僕の鑑定能力が野球に特化したものだからと言ってしまえばそれまでだが、やはりこの世界の住人に魔法は使えないのだろう。
では、何が代わりとなり得るか。
それが強のつく魔石だ。
これまで生活魔法程度だった魔石の運用も、強の魔石を含めることで格段に進化する。
ただ現状、ほとんどその存在が確認されておらず、今回見つかった魔石も地竜を倒した副産物であった。
魔法も使わず物理だけで地竜を倒すなんてどんな猛者だよと思ってしまったが、やはり戦ったハンターたちも大怪我をしたようだ。
それでも、全員が無事に生還でき、報酬もたんまり貰ってウキウキで帰っていったというのだから、流石だと思う。
ただ、もし僕の実験が成功したら、これまでの戦い方が一変する。
予測ではあるが、遠距離からの攻撃主体で雑魚など狩り放題。今まで以上に強力な魔物も仕留めやすくなり、今後は強のつく魔石も溢れることになると思う。
前世の人は言いました。魔法はイメージが大事。
この世界にどれだけの魔石があるか知らないが、前世の知識のある僕がもし本気で魔法の代わりになり得る物を作り出したとしたら……怖ろしいことになる。
うん……、自重しよう。
僕は野球がしたいだけだしね。
ということで、僕がリティスに伝えた魔石の配分は、火の赤魔石に風の白魔石強で火炎杖を造り、研磨の土魔石強と風の白魔石強で斬撃を飛ばす風刃剣を造ること。

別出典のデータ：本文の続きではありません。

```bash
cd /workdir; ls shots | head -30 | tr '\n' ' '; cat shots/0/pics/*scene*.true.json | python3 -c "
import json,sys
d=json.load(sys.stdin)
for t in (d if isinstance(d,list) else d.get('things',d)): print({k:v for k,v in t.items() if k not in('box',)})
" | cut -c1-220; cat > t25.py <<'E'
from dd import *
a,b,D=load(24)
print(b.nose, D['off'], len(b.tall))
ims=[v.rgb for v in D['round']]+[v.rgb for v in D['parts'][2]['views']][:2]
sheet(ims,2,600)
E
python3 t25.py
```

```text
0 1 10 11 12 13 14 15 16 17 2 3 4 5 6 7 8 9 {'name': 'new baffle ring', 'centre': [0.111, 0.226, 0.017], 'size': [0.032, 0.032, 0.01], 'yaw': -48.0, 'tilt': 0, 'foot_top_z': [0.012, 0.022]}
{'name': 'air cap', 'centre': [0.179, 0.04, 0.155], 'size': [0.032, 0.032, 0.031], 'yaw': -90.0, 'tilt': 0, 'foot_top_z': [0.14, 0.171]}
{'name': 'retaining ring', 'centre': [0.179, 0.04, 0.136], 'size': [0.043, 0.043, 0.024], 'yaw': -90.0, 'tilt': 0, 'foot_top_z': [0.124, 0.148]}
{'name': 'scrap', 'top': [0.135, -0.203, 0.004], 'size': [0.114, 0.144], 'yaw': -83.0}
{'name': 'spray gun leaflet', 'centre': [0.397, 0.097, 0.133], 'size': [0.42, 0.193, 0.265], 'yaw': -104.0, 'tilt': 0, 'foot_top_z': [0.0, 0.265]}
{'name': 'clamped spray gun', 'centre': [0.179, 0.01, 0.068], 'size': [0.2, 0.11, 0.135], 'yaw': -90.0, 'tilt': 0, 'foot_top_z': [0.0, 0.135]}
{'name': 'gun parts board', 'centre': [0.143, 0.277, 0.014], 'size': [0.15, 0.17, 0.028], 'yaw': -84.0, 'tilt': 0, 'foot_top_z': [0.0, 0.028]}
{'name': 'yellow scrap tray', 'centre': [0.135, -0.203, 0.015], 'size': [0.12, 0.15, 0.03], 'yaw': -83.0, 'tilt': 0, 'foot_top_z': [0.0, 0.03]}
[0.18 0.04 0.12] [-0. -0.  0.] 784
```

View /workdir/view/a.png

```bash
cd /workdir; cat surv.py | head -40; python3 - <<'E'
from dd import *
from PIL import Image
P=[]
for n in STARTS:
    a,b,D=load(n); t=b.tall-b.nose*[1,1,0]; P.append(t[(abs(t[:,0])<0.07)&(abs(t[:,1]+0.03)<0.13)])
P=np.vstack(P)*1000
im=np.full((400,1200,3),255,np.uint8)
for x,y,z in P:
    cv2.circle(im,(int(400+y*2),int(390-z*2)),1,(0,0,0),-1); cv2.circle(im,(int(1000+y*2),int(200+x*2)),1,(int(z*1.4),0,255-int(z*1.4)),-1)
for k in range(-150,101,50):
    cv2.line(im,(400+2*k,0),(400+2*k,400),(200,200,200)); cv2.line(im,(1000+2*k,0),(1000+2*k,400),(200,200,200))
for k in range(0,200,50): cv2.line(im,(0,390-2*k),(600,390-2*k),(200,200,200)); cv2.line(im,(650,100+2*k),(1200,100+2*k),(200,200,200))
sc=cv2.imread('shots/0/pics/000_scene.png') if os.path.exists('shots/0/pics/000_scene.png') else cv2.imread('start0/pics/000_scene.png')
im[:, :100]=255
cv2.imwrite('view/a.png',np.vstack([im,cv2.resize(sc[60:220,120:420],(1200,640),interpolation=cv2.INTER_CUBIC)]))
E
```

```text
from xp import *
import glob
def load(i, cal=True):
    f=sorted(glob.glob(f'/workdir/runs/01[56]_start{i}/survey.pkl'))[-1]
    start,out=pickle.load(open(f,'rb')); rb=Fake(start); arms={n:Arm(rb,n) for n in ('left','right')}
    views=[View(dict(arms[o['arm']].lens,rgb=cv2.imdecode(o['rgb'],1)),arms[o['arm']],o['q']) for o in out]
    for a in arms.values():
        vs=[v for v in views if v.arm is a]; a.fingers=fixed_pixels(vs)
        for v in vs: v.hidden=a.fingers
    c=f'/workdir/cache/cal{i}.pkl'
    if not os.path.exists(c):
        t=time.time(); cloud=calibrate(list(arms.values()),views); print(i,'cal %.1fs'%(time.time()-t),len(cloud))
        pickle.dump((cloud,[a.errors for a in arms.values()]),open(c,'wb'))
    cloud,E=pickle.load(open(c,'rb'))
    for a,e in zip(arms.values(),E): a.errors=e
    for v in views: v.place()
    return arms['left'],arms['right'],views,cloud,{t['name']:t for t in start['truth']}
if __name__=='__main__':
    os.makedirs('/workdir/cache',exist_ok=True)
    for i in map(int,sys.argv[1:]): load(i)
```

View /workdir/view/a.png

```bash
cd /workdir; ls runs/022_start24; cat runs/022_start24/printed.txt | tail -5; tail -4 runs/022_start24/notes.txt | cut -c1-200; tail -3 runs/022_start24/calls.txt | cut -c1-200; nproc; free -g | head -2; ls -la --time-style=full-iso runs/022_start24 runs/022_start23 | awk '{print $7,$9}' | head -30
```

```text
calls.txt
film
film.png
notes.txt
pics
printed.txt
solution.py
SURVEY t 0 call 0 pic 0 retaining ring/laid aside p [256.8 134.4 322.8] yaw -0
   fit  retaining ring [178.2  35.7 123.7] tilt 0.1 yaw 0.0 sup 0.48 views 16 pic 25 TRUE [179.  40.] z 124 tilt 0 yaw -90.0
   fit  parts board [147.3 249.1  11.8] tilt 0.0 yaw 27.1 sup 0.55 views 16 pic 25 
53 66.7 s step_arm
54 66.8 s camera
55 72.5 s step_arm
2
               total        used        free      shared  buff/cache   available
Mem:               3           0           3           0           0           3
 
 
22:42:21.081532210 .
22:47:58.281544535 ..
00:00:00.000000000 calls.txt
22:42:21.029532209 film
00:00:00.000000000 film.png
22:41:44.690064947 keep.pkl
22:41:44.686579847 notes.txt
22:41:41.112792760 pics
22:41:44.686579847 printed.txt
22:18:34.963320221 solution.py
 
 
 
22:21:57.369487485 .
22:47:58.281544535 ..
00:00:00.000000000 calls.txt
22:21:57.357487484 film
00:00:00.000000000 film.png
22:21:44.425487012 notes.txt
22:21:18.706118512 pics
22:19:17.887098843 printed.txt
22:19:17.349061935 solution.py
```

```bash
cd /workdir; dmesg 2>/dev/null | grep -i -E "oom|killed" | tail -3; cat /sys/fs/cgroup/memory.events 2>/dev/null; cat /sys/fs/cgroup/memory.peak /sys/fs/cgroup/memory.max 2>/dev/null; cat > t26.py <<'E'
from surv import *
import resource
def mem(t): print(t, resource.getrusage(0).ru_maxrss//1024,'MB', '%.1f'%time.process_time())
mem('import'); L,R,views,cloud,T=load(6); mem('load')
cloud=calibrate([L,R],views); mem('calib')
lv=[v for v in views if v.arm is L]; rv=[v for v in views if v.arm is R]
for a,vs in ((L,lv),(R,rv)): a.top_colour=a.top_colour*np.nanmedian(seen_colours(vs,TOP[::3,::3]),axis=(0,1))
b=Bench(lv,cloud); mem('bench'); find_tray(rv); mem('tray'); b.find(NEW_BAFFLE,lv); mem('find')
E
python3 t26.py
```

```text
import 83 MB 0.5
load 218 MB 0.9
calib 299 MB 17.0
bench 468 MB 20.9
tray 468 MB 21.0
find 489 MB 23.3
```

そしてもう一つ。癒しの黄魔石強と水の青魔石で回復ポーションができることだ。
もちろん三つめは難しいと思うが、僕が本当に伝えたかったことは、黄魔石に癒しの効果があるということ。
どうやら今までは光しかないものと考えられていたらしく、効果の無いものは不良品と判断され廃棄されていたらしい。これはとんでもなく勿体ないことだと思う。
というのも、魔石は時間の経過で効果が失われる性質を持ち、使わなくてもいずれはただの石へと変わるのだ。
その使用期限がどの程度かは不明だが、廃棄されていた黄魔石のほとんどが石ころとなっていた。
残った僅かな黄魔石をリティスが入手。兄ゲイルに手伝ってもらい実験してみたところ、わざと手に付けた傷もたちどころに治ったという。
ふふふ、癒しの黄魔石が証明された瞬間であった。
これで今後黄魔石は光と癒しに分けられて保存され、安定的な供給がなされれば安泰だが、もともと廃棄されていた黄魔石は数が少ないらしく、また所持している魔物も限定的であるため確保は難しいようだ。
まあ、ゲームでも癒しの杖はレアな装備であるし、量産は難しいのだろう。
それでも明るい未来が開けたと思えば、良しとするしかない。うん、うん。
なんてことを考えていると、僕を呼ぶメアリーの声が聞こえてきた。
「マルクスさま、妄想はお済みですか?」
「あ、うん……」
「はい、それは良かったです。只今、ヒューイ様が参られておりますので、お通ししてもよろしいでしょうか?」
「え、ほんと! すぐに通して」
僕はヒューイとの久々の再会が楽しみで、立ち上がったまま彼を出迎えてしまうのだった。